Cautionary Statement Regarding Forward-Looking Statements
This Quarterly Report on Form 10-Q, Unaudited Financial Statements, and Notes to
Unaudited Financial Statements contain forward-looking statements that discuss,
among other things, future expectations and projections regarding future
developments, operations, and financial conditions. All forward-looking
statements are based on management's existing beliefs about present and future
events outside of management's control and on assumptions that may prove to be
incorrect. If any underlying assumptions prove incorrect, our actual results may
vary materially from those anticipated, estimated, projected, or intended. We
undertake no obligation to publicly update or revise any forward-looking
statements to reflect actual results, changes in expectations or events or
circumstances after the date this Quarterly Report on Form 10-Q is filed.
When this report uses the words "we," "us," "our," or "HDHC" and the "Company,"
they refer to High Desert Holding Corp.
Overview
Since our inception in 2013, we have been engaged in the identification,
potential acquisition, and on-going exploration of precious and non-precious
mineral properties located in the Western United States with an initial emphasis
in Nevada. Until May 2015, we did not have patented or unpatented mineral claims
and our activities only consisted of initial discussions and due diligence
sample testing.
We currently hold ten (10) unpatented mining claims located in Esmeralda County,
Nevada, commonly known as "Kibby Flats Property". We also hold fifty (50)
unpatented mining claims commonly referred to as the "QR Property" located in
Humboldt County, Nevada.
Funding permitted, we expect to devote the majority of our efforts permitting
and exploring the QR Property. Since the end of the fiscal year ended December
31, 2016 and through the date of this report, we were unable to commence
material field activities due our lack of financial resources.
Results of Operations
Revenues
We have not earned any revenues since our inception and we do not anticipate
earning revenues in the near future.
Operating Expenses
For the three and nine months ended September 30, 2019 we incurred exploration
costs of approximately $5,000 related to the annual claim maintenance costs, a
reduction of approximately 70% from the comparable prior periods in 2018. We are
continuing to focus on obtaining appropriate funding to begin our planned
exploration program. As our funding permits, we expect to incur increasing
exploration costs for at least the next twelve months.
During the three months ended September 30, 2019, our general and administrative
costs decreased approximately $8,000 to approximately $16,000 from the prior
comparable period of 2018. During the nine months ended September 30, 2019 our
general and administrative costs decreased by approximately $15,000 to
approximately $56,000 from approximately $71,000 incurred in the nine month
period ended September 30, 2018. These decreases primarily consist of reductions
in travel costs incurred.
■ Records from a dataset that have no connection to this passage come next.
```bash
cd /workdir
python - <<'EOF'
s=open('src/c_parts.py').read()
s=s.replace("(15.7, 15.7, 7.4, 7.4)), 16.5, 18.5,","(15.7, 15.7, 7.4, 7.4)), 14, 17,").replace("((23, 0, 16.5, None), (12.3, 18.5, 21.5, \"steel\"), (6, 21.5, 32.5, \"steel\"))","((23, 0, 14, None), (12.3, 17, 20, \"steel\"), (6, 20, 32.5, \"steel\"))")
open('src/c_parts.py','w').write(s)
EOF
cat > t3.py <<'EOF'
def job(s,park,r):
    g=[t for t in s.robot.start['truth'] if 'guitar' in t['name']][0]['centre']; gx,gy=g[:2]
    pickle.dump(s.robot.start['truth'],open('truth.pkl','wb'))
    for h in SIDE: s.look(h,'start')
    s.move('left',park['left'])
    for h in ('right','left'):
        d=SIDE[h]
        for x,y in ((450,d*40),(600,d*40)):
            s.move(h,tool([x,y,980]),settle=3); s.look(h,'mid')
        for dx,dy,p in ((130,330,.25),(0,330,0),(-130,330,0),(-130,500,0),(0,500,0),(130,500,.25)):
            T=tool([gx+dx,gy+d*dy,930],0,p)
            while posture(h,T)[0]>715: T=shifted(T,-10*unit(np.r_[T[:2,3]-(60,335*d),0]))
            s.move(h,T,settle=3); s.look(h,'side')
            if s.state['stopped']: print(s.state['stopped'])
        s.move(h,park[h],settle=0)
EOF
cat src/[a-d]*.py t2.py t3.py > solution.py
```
General and administrative expense primarily consists
of director fees totaling $10,000 per quarter and professional fees associated
with regulatory compliance and facilities costs to maintain our corporate
office.
9
Liquidity and Capital Resources
As of September 30, 2019, the Company had a working capital deficit of
approximately $186,000. Nearly all current obligations due, inclusive of
$155,000 of director fees, are held by related parties that informally agreed to
defer payment until the Company's financial resources improve (however, they are
under no formal obligation to continue to do so).
During the nine months ended September 30, 2019 our cash used in operations was
due to the Company continuing to incur operating expenses included in our net
loss of approximately $57,000.
Our current available capital reserves are not sufficient for the Company to
remain operational. We require additional equity and / or debt financing to
implement our exploration and other business plans.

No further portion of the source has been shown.